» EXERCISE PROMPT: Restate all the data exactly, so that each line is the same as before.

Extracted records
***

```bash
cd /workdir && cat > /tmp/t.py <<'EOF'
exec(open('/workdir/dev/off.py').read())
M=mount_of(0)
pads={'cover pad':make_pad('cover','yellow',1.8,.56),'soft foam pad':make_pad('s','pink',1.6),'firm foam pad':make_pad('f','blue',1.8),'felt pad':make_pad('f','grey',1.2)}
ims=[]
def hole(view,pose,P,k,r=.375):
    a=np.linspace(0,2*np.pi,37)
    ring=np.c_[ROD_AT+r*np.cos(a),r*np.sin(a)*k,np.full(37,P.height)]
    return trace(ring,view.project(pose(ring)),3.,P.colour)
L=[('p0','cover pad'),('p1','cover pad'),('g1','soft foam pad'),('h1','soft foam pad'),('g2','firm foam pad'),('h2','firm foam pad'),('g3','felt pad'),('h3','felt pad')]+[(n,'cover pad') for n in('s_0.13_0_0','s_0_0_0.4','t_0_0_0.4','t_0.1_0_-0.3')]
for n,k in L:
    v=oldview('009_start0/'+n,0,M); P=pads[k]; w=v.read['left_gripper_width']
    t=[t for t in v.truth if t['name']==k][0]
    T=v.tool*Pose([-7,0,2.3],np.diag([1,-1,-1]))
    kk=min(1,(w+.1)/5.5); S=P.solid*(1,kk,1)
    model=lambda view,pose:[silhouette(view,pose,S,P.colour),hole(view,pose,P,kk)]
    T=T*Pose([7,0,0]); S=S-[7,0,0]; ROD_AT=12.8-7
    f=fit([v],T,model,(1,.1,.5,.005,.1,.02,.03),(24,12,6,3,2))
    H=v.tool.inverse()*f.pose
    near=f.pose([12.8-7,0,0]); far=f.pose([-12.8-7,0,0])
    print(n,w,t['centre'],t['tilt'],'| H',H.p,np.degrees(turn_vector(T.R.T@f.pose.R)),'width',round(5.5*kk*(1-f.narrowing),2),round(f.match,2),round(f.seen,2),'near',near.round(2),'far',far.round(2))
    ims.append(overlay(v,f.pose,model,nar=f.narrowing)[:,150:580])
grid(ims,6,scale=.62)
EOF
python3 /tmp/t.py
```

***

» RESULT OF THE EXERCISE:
```bash
cd /workdir && cat > /tmp/t.py <<'EOF'
exec(open('/workdir/dev/off.py').read())
M=mount_of(0)
pads={'cover pad':make_pad('cover','yellow',1.8,.56),'soft foam pad':make_pad('s','pink',1.6),'firm foam pad':make_pad('f','blue',1.8),'felt pad':make_pad('f','grey',1.2)}
ims=[]
def hole(view,pose,P,k,r=.375):
    a=np.linspace(0,2*np.pi,37)
    ring=np.c_[ROD_AT+r*np.cos(a),r*np.sin(a)*k,np.full(37,P.height)]
    return trace(ring,view.project(pose(ring)),3.,P.colour)
L=[('p0','cover pad'),('p1','cover pad'),('g1','soft foam pad'),('h1','soft foam pad'),('g2','firm foam pad'),('h2','firm foam pad'),('g3','felt pad'),('h3','felt pad')]+[(n,'cover pad') for n in('s_0.13_0_0','s_0_0_0.4','t_0_0_0.4','t_0.1_0_-0.3')]
for n,k in L:
    v=oldview('009_start0/'+n,0,M); P=pads[k]; w=v.read['left_gripper_width']
    t=[t for t in v.truth if t['name']==k][0]
    T=v.tool*Pose([-7,0,2.3],np.diag([1,-1,-1]))
    kk=min(1,(w+.1)/5.5); S=P.solid*(1,kk,1)
    model=lambda view,pose:[silhouette(view,pose,S,P.colour),hole(view,pose,P,kk)]
    T=T*Pose([7,0,0]); S=S-[7,0,0]; ROD_AT=12.8-7
    f=fit([v],T,model,(1,.1,.5,.005,.1,.02,.03),(24,12,6,3,2))
    H=v.tool.inverse()*f.pose
    near=f.pose([12.8-7,0,0]); far=f.pose([-12.8-7,0,0])
    print(n,w,t['centre'],t['tilt'],'| H',H.p,np.degrees(turn_vector(T.R.T@f.pose.R)),'width',round(5.5*kk*(1-f.narrowing),2),round(f.match,2),round(f.seen,2),'near',near.round(2),'far',far.round(2))
    ims.append(overlay(v,f.pose,model,nar=f.narrowing)[:,150:580])
grid(ims,6,scale=.62)
EOF
python3 /tmp/t.py
```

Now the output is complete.